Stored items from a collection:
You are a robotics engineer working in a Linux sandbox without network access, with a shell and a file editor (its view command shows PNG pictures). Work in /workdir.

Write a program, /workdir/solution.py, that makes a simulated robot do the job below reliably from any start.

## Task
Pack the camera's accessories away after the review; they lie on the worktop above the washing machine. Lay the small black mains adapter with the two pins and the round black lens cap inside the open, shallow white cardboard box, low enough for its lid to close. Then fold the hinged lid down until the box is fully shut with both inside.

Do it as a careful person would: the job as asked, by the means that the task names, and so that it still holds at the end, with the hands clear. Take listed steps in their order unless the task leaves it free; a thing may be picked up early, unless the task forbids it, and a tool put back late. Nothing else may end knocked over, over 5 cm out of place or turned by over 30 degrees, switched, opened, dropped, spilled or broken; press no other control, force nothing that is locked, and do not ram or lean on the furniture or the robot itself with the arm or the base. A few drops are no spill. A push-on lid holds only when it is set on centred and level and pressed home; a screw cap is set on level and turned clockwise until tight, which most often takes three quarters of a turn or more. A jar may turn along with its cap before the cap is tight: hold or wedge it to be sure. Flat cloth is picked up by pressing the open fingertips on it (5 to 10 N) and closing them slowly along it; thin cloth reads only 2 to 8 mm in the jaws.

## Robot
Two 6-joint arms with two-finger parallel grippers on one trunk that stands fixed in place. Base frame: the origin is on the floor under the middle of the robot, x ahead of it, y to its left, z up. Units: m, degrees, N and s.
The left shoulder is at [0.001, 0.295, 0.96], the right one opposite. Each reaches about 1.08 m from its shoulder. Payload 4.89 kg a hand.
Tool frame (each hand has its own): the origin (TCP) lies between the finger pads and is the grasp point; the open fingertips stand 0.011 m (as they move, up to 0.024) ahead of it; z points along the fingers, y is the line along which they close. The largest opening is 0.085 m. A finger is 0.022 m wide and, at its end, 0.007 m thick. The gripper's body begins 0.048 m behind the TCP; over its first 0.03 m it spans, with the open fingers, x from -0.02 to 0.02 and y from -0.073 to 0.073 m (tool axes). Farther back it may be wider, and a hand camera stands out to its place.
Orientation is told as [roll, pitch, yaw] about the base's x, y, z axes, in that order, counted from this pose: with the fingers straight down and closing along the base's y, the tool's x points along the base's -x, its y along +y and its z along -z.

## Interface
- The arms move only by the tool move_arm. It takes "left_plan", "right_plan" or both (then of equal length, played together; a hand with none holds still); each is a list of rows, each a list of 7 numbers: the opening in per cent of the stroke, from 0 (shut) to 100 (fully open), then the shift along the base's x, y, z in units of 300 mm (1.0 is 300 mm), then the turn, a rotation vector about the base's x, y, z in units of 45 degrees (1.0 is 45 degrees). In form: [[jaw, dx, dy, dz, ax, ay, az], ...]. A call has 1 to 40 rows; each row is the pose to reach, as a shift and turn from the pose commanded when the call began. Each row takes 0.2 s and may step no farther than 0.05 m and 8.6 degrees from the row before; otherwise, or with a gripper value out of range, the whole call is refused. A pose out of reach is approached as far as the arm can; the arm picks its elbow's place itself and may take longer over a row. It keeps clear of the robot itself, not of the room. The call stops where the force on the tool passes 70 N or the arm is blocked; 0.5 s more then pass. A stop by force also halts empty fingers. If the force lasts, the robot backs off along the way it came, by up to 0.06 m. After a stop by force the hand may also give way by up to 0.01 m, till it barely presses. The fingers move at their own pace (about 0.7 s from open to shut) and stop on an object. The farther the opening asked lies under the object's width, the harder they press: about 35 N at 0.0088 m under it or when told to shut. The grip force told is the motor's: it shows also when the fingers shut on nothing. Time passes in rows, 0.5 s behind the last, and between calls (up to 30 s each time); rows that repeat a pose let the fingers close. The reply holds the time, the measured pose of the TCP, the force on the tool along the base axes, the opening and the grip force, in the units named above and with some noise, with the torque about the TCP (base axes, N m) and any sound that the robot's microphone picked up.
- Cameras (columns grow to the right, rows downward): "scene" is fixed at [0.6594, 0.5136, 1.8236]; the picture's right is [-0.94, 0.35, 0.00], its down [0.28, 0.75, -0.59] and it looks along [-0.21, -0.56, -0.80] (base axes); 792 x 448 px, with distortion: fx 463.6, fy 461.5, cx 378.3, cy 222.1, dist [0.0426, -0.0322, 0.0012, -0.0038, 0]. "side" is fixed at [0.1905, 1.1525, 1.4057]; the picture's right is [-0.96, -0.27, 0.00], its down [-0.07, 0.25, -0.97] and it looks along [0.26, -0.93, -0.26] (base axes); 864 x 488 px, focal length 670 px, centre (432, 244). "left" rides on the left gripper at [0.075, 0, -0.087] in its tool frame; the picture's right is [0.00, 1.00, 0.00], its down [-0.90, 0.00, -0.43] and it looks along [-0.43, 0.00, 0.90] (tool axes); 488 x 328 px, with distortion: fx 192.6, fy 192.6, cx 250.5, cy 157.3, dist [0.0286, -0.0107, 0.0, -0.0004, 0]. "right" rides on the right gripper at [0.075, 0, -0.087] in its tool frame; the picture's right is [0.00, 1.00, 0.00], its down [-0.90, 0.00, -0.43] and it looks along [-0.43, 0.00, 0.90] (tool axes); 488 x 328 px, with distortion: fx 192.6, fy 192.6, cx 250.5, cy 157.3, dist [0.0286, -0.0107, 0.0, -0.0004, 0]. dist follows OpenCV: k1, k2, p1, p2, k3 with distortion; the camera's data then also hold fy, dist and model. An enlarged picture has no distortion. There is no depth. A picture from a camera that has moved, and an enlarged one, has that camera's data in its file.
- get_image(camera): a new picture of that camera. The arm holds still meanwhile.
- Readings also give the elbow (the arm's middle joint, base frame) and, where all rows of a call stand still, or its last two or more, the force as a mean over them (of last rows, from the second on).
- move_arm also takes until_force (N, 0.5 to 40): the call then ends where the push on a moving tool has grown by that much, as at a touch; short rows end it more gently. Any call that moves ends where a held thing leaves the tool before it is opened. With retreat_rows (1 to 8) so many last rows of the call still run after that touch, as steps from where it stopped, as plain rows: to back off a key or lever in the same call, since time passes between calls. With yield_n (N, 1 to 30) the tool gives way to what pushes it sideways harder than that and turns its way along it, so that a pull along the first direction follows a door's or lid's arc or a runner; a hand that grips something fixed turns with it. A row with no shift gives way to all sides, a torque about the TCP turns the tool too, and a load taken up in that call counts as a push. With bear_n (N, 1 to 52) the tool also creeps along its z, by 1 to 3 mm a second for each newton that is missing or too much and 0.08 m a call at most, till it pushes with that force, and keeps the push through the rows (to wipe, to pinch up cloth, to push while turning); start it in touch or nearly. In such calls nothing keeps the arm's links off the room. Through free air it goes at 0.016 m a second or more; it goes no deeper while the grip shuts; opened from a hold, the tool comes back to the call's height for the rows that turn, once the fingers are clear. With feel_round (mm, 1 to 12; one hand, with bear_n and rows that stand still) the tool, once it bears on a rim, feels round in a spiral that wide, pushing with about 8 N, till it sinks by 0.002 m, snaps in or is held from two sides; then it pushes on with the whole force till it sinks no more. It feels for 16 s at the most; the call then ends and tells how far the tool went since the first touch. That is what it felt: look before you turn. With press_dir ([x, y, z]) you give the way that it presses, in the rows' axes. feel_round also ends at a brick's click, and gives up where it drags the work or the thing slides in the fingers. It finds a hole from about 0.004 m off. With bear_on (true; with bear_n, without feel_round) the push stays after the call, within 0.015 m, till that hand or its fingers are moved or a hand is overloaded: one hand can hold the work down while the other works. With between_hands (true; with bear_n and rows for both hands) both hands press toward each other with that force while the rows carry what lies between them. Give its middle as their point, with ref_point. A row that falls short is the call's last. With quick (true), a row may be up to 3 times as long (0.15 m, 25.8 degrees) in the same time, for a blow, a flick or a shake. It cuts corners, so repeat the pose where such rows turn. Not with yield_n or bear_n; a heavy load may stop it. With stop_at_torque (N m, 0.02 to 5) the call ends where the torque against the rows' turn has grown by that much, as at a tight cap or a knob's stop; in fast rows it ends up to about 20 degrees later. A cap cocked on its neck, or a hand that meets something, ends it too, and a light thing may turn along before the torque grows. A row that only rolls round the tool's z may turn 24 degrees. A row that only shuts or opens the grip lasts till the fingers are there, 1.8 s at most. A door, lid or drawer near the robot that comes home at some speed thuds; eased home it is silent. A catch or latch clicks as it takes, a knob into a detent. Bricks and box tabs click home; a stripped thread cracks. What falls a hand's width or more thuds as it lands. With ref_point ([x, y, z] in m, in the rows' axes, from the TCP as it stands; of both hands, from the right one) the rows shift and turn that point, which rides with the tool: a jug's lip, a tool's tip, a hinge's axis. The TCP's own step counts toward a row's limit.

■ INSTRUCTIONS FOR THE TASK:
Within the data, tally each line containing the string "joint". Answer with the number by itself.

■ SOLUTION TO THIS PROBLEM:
2